De Hamonterweg in Neerpelt ligt er sinds lang. Hij bestond al een eeuw voor er snelle auto’s kwamen. Hij was — letterlijk — een trage weg, voor karren, kippen en vee, voor voetgangers en voor spelende kinderen. We hebben er een weg voor snel verkeer van gemaakt. Wie traag is werd de openbare ruimte ontfutseld en in de bermen en grachten geduwd, op een zelfmoordstrook voor fietsers of een zeldzaam zebrapad.
Onderwijl hebben we met lintbebouwing van diezelfde Hamonterweg ook een “woonstraat” gemaakt: een straat met huizen en hier en daar een bedrijf.
De Hamonterweg heeft bushaltes én een benzinestation.
Wie de slachtoffers zouden zijn — een dode en een zwaargewonde — en welk de precieze omstandigheden, wisten we niet, maar wel dat er >een zwaar ongeval kwam. De immense schade en leed hebben we (collectief) gewild.

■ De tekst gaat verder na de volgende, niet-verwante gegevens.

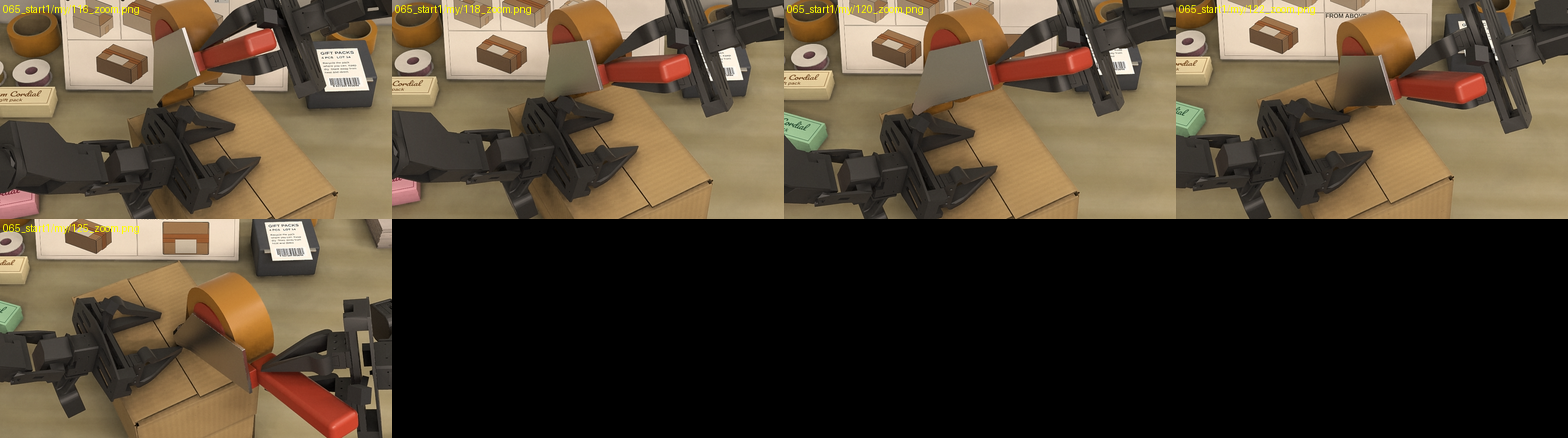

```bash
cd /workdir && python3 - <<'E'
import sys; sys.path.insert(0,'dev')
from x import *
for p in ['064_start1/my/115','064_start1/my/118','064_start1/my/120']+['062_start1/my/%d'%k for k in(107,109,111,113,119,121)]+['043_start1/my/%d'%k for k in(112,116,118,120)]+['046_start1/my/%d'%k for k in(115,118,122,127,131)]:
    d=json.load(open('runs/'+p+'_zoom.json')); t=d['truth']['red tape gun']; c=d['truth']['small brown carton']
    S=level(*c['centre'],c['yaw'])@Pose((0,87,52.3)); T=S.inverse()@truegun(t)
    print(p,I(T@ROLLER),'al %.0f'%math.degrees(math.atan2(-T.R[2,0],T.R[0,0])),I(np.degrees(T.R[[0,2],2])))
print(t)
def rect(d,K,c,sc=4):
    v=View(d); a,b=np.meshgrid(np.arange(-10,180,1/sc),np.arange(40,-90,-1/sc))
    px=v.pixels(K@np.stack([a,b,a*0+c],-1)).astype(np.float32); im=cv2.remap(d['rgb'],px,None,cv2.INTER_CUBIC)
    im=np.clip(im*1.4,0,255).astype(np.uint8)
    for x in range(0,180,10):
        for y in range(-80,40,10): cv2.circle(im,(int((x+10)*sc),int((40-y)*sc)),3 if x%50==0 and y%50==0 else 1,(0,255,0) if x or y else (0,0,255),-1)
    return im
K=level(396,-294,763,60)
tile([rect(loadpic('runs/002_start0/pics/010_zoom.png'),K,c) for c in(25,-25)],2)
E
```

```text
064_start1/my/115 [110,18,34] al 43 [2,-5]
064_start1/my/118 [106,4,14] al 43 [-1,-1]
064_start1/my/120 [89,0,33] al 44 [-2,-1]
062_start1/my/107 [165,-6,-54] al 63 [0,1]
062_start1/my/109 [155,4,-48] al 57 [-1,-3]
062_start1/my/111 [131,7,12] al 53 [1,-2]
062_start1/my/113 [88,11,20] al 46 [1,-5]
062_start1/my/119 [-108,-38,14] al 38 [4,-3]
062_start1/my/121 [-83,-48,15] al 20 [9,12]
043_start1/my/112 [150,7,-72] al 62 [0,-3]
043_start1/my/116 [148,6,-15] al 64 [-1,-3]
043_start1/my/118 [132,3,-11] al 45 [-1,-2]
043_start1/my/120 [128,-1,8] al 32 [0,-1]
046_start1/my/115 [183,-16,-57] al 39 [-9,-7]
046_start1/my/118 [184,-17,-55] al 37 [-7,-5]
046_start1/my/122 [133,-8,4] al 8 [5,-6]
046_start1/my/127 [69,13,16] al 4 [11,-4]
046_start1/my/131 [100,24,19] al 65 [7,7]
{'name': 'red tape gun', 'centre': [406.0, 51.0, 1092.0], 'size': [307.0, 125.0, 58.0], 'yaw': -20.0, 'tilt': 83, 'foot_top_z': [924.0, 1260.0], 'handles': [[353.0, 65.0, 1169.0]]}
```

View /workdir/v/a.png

post scriptum (25 januari 2023):
De term >zelfmoordstrook heb ik een kleine halve eeuw geleden meermaals gehoord en ook zelf gebruikt, om de nauwelijks bestaande, met verf afgebakende strookjes langs Vlaamse wegen te duiden. In het begin van de eenentwintigste eeuw pleitte de mobiliteitsdeskundige Kris Peeters voor het woord moordstrook, allicht omdat zelf de verantwoordelijkheid onterecht bij de fietser (of voetganger) legt. Door hier het oude zelfmoordstrook toch te gebruiken, wijs ik op de intussen hoge ouderdom van het fenomeen — en van de kritiek er op —, dat velen van ons ook dreigt te overleven. Aan fietsers en voetgangers wordt pas gedacht als er plaats voor is, nadat eerst de auto’s zijn bediend.